Dig a basket of the most tender bamboo shoots and fry them with fresh roasted eels. A delicious meal will be ready soon.
With the spring breeze, bamboo shoots on the mountain broke through the ground, and the season of eating bamboo shoots finally came.
Dig a basket of the most tender bamboo shoots and fry them with fresh roasted eels. A delicious meal will be ready soon.
Eye-catching color, attractive fragrance, mixed with the sweetness of bamboo shoots and eels, is the most homely and fresh taste in spring. No wonder some people say: there is nothing better than bamboo shoots, and I don't know the taste of meat in March.
Braised eel with fresh bamboo shoots
Materials:
350g eel, 3 fresh mushrooms, 2 red peppers, 2 green peppers, 2 yellow peppers, fresh bamboo shoots 1/2, onion 1/4, oil, salt, sesame oil, cooking wine, soy sauce, oil consumption, ginger, garlic, raw flour.

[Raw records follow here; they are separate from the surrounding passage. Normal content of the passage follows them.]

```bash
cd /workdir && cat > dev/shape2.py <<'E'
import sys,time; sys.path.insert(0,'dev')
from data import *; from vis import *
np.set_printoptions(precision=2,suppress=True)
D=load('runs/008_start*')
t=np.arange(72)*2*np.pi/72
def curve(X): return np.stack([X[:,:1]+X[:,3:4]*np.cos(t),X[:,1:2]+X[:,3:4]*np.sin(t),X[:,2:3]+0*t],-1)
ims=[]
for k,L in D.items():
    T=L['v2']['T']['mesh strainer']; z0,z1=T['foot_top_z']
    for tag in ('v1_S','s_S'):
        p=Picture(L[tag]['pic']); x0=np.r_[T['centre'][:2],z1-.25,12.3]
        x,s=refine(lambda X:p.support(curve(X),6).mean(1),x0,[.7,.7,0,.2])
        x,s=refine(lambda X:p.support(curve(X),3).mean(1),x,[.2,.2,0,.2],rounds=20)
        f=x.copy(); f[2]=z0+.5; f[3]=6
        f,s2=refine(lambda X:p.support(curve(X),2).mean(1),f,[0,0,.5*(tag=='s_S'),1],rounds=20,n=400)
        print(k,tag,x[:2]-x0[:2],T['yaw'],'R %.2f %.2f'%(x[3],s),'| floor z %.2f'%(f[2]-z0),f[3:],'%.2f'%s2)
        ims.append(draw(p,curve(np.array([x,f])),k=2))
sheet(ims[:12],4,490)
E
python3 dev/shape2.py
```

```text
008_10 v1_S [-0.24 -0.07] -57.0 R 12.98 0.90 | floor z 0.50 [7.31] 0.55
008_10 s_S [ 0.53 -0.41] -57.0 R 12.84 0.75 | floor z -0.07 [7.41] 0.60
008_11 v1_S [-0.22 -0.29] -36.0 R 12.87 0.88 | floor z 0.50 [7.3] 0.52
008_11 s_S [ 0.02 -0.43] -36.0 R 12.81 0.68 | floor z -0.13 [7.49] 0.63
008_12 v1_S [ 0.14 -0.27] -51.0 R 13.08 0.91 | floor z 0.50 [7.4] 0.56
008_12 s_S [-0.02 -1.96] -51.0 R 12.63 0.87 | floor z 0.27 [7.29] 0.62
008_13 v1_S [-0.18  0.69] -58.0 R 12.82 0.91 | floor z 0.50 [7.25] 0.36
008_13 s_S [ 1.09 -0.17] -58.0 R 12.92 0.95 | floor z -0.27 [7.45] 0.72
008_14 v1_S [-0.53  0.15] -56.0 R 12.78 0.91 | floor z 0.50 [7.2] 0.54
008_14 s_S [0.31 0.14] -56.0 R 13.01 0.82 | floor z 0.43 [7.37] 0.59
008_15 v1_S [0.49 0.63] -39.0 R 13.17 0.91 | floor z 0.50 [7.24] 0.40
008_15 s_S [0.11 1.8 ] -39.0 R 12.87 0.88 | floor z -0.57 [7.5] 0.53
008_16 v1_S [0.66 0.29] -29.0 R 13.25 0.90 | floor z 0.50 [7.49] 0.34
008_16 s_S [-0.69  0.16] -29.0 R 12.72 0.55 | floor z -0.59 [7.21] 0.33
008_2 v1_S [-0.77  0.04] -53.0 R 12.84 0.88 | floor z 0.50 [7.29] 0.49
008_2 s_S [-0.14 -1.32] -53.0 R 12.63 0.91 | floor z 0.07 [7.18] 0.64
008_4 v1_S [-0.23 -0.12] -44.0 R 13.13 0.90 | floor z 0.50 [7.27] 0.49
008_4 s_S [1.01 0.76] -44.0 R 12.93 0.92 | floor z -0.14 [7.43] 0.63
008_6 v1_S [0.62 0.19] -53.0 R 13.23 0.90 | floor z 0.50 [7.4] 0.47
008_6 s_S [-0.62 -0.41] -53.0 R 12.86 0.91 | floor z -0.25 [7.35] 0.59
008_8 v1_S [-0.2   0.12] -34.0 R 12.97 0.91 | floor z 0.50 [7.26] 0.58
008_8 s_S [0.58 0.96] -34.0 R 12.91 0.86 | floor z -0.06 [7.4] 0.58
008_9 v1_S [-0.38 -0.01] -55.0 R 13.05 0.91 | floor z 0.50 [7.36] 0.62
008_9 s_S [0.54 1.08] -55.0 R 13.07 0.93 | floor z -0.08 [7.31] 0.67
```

1. Thaw the eel, cut it into palatable sizes, pat it evenly with raw flour, and wash the vegetables for later use;
2. Slice the shelled fresh bamboo shoots and mushrooms respectively;
3. Replace the green, red, yellow and pepper with an oblique knife, and slice the onion, ginger and garlic for later use;
4. Boil a pot of water, boil the water, put the winter bamboo shoots in the boiling water for about three minutes, and remove the cold water. Fresh bamboo shoots should be blanched, otherwise they will have astringency;
5, hot pot oil, burn to 60% heat (chopsticks are put in, there are small bubbles around to indicate that the oil temperature has arrived), fry the prepared eel segments until golden brown and remove them for later use;
6. Take another pot, add shredded ginger, garlic slices, onions and green, red and yellow peppers and stir fry, then add mushrooms and stir fry for a while.
7. Stir-fry the fragrance and add the cooked winter bamboo shoots;
8. Stir-fry until it is 8 minutes cooked, then pour in a little cooking wine, soy sauce, oil consumption and appropriate amount of salt, and then pour in the fried eel;
9. Stir the fire quickly and evenly, pour a little sesame oil out of the pot, sprinkle with chopped green onion, and a plate of fragrant and spicy roasted eel will be ready.
It's an artifact! When you put an eel in your mouth, you first feel some spicy and maotai flavor, and then the meat is sweet. Even the eel skin is full of tenacity, chewiness and elasticity, and there are crispy bamboo shoots and mushrooms in it, which are fresh, salty and sweet.